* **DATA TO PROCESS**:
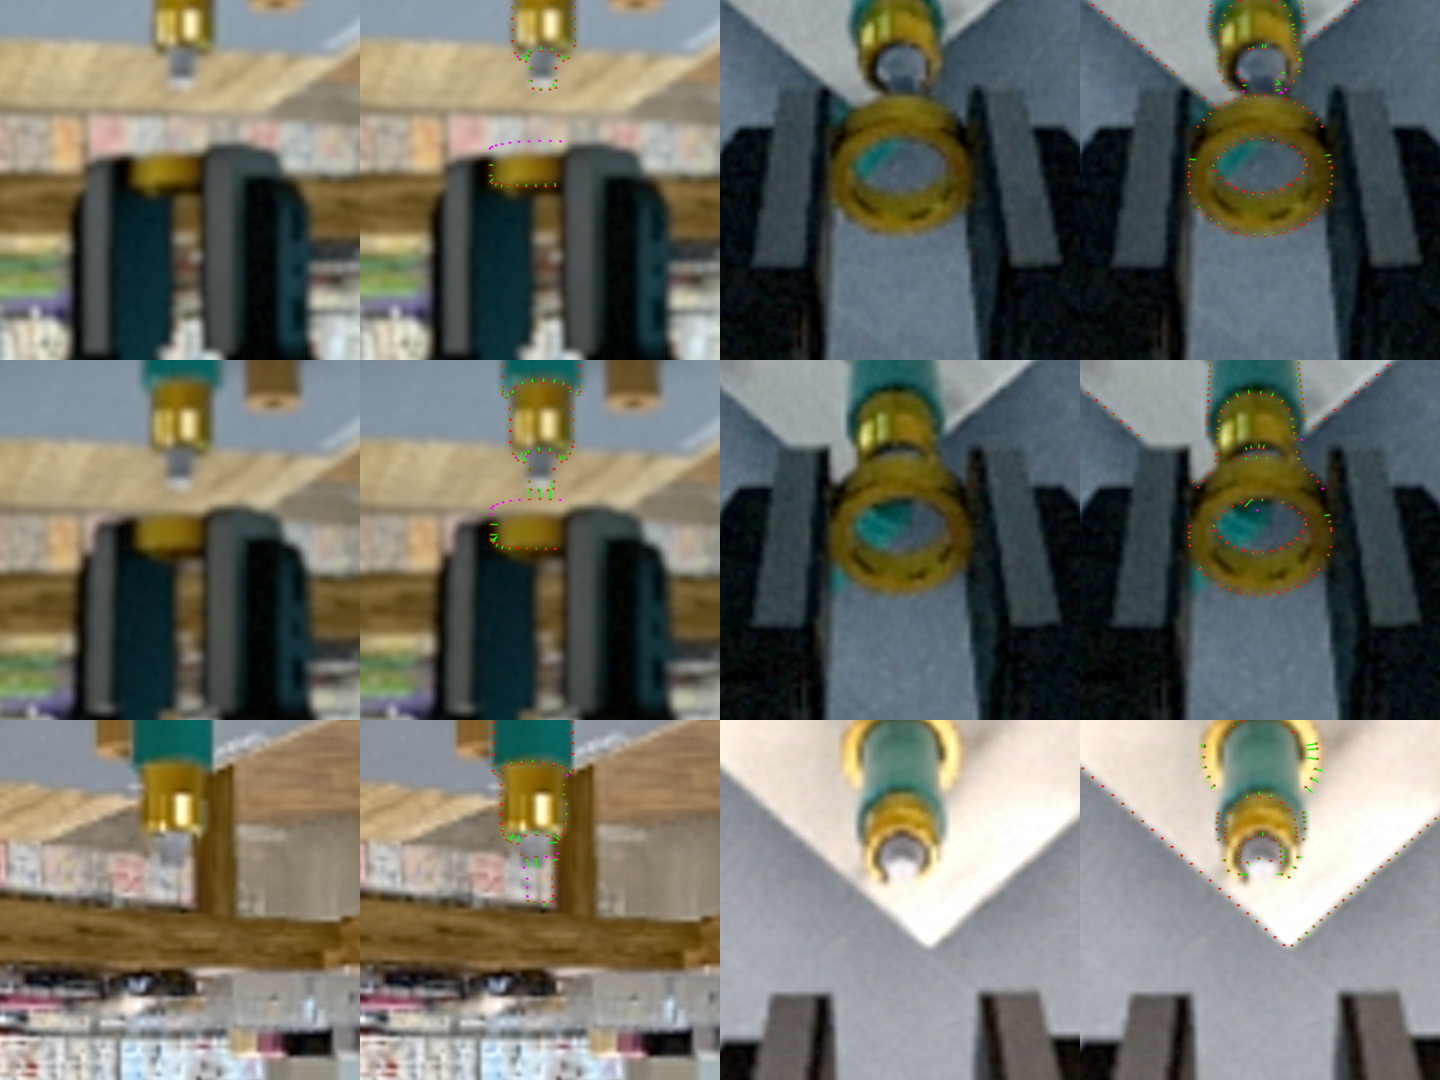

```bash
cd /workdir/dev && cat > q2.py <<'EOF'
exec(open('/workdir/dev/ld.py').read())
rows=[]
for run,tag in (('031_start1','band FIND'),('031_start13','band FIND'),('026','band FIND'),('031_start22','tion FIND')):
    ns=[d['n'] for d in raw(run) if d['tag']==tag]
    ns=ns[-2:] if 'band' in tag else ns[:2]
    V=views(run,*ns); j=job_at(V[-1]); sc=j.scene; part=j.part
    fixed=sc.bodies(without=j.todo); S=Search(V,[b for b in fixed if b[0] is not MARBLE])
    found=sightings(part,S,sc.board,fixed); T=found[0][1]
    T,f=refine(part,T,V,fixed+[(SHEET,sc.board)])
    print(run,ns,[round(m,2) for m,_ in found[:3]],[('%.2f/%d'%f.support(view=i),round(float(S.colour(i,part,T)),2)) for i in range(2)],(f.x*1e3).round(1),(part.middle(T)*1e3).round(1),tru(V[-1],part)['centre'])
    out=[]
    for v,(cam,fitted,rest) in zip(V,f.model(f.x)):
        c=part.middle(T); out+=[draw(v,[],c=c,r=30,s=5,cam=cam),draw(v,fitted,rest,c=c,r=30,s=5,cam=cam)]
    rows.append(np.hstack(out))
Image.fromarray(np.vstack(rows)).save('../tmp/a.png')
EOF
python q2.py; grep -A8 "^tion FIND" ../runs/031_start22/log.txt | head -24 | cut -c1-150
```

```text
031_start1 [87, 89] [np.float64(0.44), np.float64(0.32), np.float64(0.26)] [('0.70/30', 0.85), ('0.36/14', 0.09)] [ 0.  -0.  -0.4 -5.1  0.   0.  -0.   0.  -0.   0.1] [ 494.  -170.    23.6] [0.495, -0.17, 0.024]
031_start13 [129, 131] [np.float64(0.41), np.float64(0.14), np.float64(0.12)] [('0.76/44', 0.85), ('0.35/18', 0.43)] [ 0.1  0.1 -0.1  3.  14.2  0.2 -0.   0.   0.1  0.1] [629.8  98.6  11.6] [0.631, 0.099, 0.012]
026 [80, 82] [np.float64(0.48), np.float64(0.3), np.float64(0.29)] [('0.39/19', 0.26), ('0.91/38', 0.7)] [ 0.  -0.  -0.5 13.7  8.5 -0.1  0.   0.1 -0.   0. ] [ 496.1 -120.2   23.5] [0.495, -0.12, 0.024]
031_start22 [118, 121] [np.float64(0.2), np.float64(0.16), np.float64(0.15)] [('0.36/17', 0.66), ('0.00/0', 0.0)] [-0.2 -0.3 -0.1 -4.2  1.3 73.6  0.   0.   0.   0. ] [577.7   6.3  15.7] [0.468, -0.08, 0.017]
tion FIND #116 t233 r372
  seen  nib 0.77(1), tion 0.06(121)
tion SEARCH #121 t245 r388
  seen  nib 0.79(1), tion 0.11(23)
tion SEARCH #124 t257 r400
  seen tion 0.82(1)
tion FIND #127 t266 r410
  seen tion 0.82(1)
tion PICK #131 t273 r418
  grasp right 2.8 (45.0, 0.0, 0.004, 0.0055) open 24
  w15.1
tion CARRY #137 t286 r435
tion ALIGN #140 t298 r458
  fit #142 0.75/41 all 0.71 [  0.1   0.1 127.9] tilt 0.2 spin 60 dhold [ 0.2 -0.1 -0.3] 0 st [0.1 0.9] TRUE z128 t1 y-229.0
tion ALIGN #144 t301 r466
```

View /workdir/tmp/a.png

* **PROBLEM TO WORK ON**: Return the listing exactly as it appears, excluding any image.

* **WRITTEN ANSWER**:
```bash
cd /workdir/dev && cat > q2.py <<'EOF'
exec(open('/workdir/dev/ld.py').read())
rows=[]
for run,tag in (('031_start1','band FIND'),('031_start13','band FIND'),('026','band FIND'),('031_start22','tion FIND')):
    ns=[d['n'] for d in raw(run) if d['tag']==tag]
    ns=ns[-2:] if 'band' in tag else ns[:2]
    V=views(run,*ns); j=job_at(V[-1]); sc=j.scene; part=j.part
    fixed=sc.bodies(without=j.todo); S=Search(V,[b for b in fixed if b[0] is not MARBLE])
    found=sightings(part,S,sc.board,fixed); T=found[0][1]
    T,f=refine(part,T,V,fixed+[(SHEET,sc.board)])
    print(run,ns,[round(m,2) for m,_ in found[:3]],[('%.2f/%d'%f.support(view=i),round(float(S.colour(i,part,T)),2)) for i in range(2)],(f.x*1e3).round(1),(part.middle(T)*1e3).round(1),tru(V[-1],part)['centre'])
    out=[]
    for v,(cam,fitted,rest) in zip(V,f.model(f.x)):
        c=part.middle(T); out+=[draw(v,[],c=c,r=30,s=5,cam=cam),draw(v,fitted,rest,c=c,r=30,s=5,cam=cam)]
    rows.append(np.hstack(out))
Image.fromarray(np.vstack(rows)).save('../tmp/a.png')
EOF
python q2.py; grep -A8 "^tion FIND" ../runs/031_start22/log.txt | head -24 | cut -c1-150
```

```text
031_start1 [87, 89] [np.float64(0.44), np.float64(0.32), np.float64(0.26)] [('0.70/30', 0.85), ('0.36/14', 0.09)] [ 0.  -0.  -0.4 -5.1  0.   0.  -0.   0.  -0.   0.1] [ 494.  -170.    23.6] [0.495, -0.17, 0.024]
031_start13 [129, 131] [np.float64(0.41), np.float64(0.14), np.float64(0.12)] [('0.76/44', 0.85), ('0.35/18', 0.43)] [ 0.1  0.1 -0.1  3.  14.2  0.2 -0.   0.   0.1  0.1] [629.8  98.6  11.6] [0.631, 0.099, 0.012]
026 [80, 82] [np.float64(0.48), np.float64(0.3), np.float64(0.29)] [('0.39/19', 0.26), ('0.91/38', 0.7)] [ 0.  -0.  -0.5 13.7  8.5 -0.1  0.   0.1 -0.   0. ] [ 496.1 -120.2   23.5] [0.495, -0.12, 0.024]
031_start22 [118, 121] [np.float64(0.2), np.float64(0.16), np.float64(0.15)] [('0.36/17', 0.66), ('0.00/0', 0.0)] [-0.2 -0.3 -0.1 -4.2  1.3 73.6  0.   0.   0.   0. ] [577.7   6.3  15.7] [0.468, -0.08, 0.017]
tion FIND #116 t233 r372
  seen  nib 0.77(1), tion 0.06(121)
tion SEARCH #121 t245 r388
  seen  nib 0.79(1), tion 0.11(23)
tion SEARCH #124 t257 r400
  seen tion 0.82(1)
tion FIND #127 t266 r410
  seen tion 0.82(1)
tion PICK #131 t273 r418
  grasp right 2.8 (45.0, 0.0, 0.004, 0.0055) open 24
  w15.1
tion CARRY #137 t286 r435
tion ALIGN #140 t298 r458
  fit #142 0.75/41 all 0.71 [  0.1   0.1 127.9] tilt 0.2 spin 60 dhold [ 0.2 -0.1 -0.3] 0 st [0.1 0.9] TRUE z128 t1 y-229.0
tion ALIGN #144 t301 r466
```

View /workdir/tmp/a.png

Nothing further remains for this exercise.